I have a new co-worker who sounds exactly like Aragorn. He doesn’t look anything like him though.
I want to trick him into saying lines from the movie. However, they’re usually a little too noble to work into everybday conversation though, like “We shall not abandon Pippin and Merry to misery and torment.” Anybody got any ideas?
I assume you mean Viggo Mortensen.
In that case, you can use the film, as well as the book:
Aragorn to Frodo in Bree…
“Are you frightened?”
" Not nearly frightened enough. I know what hunts you."
Aragorn to Frodo at the Council of Elrond…
“If by my life or death I can protect you, I will.”
Aragorn to Legolas and Gimli after orcs kidnap Merry & Pippin…
“We will make such a chase as shall be accounted a marvel among the Three Kindreds: Elves, Dwarves, and Men. Forth the Three Hunters!”
Aragorn to the oath-breakers at the Stone of Erech…
“The hour is come at last. Now I go to Pelargir upon Anduin, and ye shall
come after me. And when all this land is clean of the servants of Sauron,
I will hold the oath fulfilled, and ye shall have peace and depart for ever.
For I am Elessar, Isildur’s heir of Gondor.”
“One time, a cop stopped me in Wellington, because I was walking out of my apartment building with the sword, and I got in the car with it. I guess it would be an alarming sight to anyone at 5:00 am seeing me walking around with a sword. But, once I told the cop what it was for, he let me go. But, I did keep the sword with me all the time. I just felt that it was part of the job description.”
I think you might have better luck with ‘The Princess Bride’. Or not…
As you wish.
Why not just mention to him at break, “Dude, your voice…it is *exactly *like Aragorn’s in Lord of the Rings. Would you do me a favor and record my phone message? Here, say this: ‘Leave a message after the beep. Leave such a message as shall be accounted a marvel among the Three Kindreds: Elves, Dwarves, and Men!’”

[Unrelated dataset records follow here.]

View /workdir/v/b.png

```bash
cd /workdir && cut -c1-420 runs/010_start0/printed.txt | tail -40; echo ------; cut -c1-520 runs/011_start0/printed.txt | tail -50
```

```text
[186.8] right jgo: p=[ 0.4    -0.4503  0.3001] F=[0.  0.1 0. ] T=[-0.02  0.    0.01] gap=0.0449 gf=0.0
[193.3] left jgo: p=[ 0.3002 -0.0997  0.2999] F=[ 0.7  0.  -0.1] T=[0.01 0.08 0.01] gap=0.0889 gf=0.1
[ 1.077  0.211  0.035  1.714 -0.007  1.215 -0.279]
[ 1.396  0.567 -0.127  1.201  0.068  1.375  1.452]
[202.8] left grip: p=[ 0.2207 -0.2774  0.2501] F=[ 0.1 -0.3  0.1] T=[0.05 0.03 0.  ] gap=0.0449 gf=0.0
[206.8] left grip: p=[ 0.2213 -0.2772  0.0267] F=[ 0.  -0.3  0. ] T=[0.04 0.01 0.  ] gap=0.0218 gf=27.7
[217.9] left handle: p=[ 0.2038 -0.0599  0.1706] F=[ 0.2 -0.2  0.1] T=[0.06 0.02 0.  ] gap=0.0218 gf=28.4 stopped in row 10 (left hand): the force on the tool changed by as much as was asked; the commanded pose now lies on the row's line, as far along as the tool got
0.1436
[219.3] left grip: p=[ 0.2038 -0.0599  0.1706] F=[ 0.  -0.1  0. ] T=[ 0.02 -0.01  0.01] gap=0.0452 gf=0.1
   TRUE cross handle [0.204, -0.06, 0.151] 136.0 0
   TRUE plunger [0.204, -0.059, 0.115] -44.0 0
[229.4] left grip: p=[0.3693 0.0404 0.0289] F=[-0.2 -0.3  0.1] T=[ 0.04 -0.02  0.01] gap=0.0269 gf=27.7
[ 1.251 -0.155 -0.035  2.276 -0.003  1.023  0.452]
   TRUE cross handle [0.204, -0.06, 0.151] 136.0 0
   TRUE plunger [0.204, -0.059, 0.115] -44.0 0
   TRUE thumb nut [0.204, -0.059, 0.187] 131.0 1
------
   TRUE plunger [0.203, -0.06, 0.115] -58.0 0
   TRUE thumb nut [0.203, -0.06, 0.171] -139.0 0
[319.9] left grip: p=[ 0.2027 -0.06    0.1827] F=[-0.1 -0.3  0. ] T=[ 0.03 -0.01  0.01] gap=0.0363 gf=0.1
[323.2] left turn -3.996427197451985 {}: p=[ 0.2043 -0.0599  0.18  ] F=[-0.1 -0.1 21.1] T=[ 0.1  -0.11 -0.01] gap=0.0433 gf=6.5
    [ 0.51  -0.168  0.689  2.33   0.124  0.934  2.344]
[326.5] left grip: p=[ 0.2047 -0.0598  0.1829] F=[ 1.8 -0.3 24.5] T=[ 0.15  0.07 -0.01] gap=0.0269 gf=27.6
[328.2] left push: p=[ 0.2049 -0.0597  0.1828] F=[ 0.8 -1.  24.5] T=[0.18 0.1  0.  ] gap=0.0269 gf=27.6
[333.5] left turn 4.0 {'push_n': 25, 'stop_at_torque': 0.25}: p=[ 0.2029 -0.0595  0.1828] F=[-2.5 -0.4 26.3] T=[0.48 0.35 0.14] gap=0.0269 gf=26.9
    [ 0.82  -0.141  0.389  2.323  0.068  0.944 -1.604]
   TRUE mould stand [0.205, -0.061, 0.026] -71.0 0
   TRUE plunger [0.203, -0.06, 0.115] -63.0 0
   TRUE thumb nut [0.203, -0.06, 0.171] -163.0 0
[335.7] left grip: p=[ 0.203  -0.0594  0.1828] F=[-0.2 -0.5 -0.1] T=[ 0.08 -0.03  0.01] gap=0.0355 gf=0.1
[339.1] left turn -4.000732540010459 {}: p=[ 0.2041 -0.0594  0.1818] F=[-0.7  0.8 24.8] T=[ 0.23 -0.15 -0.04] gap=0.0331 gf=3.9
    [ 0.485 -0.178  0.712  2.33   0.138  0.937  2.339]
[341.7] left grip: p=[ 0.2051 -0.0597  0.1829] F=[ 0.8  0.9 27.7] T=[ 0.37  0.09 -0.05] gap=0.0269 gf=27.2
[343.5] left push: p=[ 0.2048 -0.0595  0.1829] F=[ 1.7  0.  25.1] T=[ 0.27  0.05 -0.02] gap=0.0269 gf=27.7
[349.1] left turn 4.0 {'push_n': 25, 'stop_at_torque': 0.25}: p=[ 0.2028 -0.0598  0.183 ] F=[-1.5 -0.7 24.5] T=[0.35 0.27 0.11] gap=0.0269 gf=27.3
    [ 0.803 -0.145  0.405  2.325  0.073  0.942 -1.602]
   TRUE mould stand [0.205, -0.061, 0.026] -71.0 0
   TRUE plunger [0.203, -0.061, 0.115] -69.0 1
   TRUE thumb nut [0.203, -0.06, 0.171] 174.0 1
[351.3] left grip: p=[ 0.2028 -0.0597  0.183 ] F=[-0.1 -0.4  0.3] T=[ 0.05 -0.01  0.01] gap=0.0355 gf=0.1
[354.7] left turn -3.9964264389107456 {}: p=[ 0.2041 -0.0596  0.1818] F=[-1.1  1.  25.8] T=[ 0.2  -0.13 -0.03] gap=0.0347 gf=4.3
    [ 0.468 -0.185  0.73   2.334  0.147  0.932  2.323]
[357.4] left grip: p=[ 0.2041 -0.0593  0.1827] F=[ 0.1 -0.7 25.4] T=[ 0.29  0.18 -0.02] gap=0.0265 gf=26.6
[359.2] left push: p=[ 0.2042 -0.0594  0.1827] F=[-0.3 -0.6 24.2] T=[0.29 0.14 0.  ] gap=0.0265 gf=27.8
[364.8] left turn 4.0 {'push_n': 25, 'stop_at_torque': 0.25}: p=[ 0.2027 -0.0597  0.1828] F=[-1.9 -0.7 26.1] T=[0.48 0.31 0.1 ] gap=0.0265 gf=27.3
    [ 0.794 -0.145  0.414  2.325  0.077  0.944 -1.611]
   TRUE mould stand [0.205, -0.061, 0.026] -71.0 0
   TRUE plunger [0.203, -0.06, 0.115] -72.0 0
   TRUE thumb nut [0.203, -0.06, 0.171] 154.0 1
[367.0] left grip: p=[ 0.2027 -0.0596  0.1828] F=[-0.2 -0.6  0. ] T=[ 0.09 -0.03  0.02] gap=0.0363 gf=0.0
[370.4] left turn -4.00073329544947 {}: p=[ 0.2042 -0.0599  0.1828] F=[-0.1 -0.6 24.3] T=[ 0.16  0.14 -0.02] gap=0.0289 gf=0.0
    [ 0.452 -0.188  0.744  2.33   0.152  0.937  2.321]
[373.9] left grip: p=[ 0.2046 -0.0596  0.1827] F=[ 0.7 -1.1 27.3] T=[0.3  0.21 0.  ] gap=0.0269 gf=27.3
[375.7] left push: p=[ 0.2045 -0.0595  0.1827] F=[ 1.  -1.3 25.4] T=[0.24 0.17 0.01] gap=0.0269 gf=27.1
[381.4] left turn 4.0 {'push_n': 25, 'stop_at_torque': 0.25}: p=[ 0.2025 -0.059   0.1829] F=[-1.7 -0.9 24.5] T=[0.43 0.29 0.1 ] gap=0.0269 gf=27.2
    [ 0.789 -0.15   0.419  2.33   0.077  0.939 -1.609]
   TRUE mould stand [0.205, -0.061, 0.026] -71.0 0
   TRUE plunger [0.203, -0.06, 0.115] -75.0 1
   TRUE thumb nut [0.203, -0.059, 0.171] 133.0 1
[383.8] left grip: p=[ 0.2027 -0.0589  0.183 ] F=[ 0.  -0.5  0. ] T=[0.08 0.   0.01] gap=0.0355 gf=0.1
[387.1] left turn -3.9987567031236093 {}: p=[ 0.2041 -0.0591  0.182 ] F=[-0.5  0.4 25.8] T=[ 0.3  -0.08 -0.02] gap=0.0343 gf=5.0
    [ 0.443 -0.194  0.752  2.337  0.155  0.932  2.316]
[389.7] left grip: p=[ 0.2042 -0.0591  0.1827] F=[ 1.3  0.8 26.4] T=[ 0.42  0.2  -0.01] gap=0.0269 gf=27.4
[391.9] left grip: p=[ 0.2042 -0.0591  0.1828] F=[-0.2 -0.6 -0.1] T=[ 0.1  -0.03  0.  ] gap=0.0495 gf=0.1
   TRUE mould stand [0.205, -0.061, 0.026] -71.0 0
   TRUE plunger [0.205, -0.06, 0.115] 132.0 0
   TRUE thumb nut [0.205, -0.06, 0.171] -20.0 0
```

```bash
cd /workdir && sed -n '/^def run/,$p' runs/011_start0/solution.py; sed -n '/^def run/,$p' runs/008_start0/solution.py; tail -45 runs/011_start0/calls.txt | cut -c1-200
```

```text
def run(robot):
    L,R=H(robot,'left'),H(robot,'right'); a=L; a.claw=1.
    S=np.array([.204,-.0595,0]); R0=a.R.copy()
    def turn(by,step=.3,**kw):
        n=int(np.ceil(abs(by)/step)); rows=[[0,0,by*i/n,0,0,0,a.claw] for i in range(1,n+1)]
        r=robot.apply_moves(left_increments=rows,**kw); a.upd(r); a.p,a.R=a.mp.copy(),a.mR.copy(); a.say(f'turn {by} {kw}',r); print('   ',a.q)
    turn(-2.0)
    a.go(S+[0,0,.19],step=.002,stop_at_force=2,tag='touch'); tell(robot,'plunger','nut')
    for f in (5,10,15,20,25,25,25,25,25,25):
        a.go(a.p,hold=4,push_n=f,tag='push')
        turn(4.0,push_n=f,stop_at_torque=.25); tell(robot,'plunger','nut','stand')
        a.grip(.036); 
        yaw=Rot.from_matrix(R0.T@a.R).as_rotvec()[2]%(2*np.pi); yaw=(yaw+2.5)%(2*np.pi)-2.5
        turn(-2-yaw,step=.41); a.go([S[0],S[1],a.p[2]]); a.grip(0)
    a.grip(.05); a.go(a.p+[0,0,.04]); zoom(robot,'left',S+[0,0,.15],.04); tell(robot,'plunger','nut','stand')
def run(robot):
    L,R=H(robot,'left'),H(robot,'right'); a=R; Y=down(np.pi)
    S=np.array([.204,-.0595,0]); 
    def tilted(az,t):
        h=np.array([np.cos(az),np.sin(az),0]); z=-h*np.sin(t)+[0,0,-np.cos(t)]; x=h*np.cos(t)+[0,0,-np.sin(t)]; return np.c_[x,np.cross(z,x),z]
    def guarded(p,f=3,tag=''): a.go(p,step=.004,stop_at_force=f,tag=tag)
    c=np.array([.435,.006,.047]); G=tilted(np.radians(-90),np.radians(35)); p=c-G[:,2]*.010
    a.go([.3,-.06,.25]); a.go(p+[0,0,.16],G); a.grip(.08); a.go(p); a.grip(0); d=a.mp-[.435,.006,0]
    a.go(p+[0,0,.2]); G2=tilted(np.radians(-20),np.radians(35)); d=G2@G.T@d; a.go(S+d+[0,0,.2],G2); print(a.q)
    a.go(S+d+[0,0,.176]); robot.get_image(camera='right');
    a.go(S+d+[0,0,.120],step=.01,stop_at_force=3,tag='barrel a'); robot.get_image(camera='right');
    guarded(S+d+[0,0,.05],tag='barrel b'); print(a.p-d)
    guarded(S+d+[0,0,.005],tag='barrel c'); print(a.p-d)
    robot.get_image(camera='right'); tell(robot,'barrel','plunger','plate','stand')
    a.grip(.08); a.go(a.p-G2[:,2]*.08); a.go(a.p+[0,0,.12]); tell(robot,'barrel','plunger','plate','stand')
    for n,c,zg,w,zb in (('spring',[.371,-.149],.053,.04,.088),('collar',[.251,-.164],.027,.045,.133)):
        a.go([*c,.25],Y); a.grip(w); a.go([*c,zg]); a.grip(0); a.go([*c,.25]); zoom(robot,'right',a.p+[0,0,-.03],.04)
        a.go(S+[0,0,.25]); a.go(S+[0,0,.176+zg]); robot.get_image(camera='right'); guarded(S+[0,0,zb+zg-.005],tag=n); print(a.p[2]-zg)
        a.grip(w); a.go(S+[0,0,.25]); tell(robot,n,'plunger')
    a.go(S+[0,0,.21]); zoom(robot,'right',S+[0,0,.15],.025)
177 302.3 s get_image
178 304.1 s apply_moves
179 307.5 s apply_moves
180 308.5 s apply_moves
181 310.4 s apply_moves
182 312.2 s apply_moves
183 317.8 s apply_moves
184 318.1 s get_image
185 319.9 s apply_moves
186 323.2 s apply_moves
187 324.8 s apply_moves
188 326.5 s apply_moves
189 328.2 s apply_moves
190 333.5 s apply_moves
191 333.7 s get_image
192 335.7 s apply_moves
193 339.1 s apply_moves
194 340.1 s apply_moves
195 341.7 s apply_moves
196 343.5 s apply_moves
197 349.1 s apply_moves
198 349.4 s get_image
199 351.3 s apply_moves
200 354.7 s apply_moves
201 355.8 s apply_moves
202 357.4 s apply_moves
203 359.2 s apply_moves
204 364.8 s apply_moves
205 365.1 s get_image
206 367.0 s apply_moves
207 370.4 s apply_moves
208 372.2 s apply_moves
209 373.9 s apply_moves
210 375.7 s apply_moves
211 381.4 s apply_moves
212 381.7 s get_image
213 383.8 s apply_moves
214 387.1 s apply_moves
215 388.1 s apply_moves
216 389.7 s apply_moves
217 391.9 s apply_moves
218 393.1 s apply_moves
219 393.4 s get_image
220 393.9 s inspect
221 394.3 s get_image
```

When the configuration of unshavenness and hair length is correct, my husband looks disturbingly like Viggo playing Aragorn. This is a running joke between a friend of mine and I since we are both pervy Elf fanciers. I landed the wrong member of the fellowship! He doesn’t sound at all like Aragorn though. We need to somehow meld your co-worker and my husband into one unholy Aragorn-beast.
OK, we’re taking him to lunch tomorrow, and I’ll hit him up to do the Three Kindred message then. Then I gotta figure out how to link my phone message to the internets. Then you can get your hubby to lip synch the words and video him. Hoo boy, won’t this be whack!